Snow Birds in New Haven migrated south early this year with the success of their adopted AFL home team, the Palm Beach Squid. Attendance at Cones games hit an all-time low as owner Jeff Stanley's "Closers?! We Don't Need No Stinking Closers!" campaign flopped. The "You Must Be This Old To Make The Team" line in the locker room didn't go over very well either.
After many discussions with poker dealers, bookies, and cocktail waitresses, Stanley ultimately decided that the only thing he could do to fix the problem was to go to Vegas as many times as possible. That mission being accomplished, he was disappointed to find that his roster still did not contain anyone named Soriano, Pujols, or Ortiz.

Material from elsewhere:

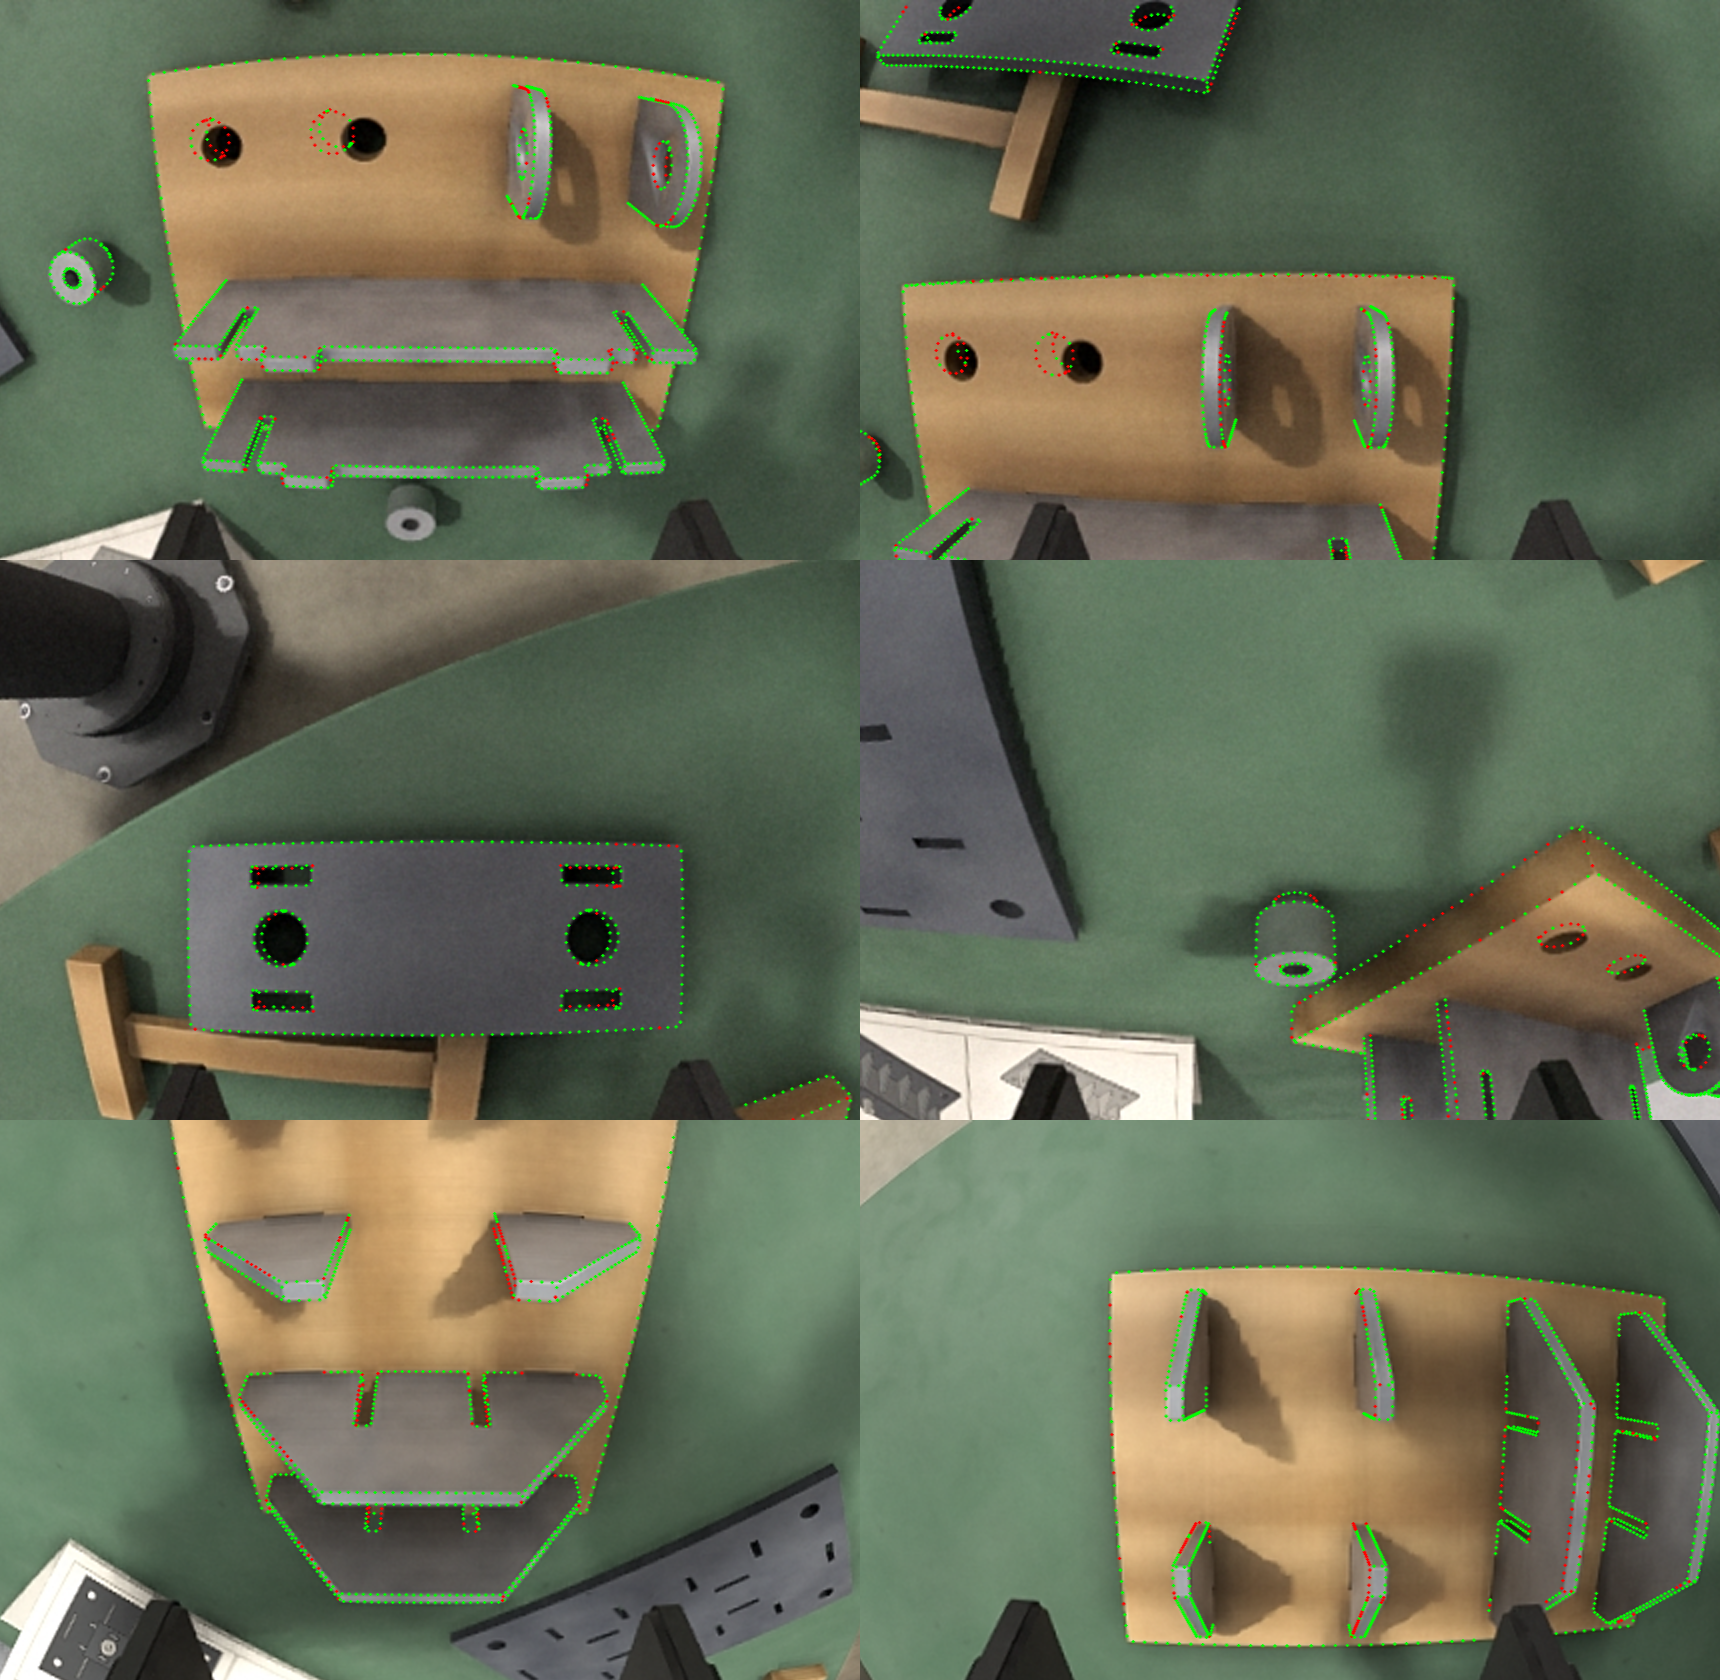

The draft will be more important to Stanley's T-Cones than any other team this year, as virtually the entire roster must be overhauled. "I'm tired of this crap," Stanley said, "if I don't win it all this year, I'm going to start a new league. And I'm taking Adler with me. We shall be known as the LOTWHNWA, which is short for the League Of Teams Who Have Never Won Anything." Unfortunately for him and the way things are shaping up, the LOTWHNWA might be the only chance for the T-Cones and Tiger Army.
Projected Keepers: Aramis Ramirez, Jermaine Dye, Ichiro... ummm... Carlos Delgado... and... uhhh... Adam LaRoche? Gross.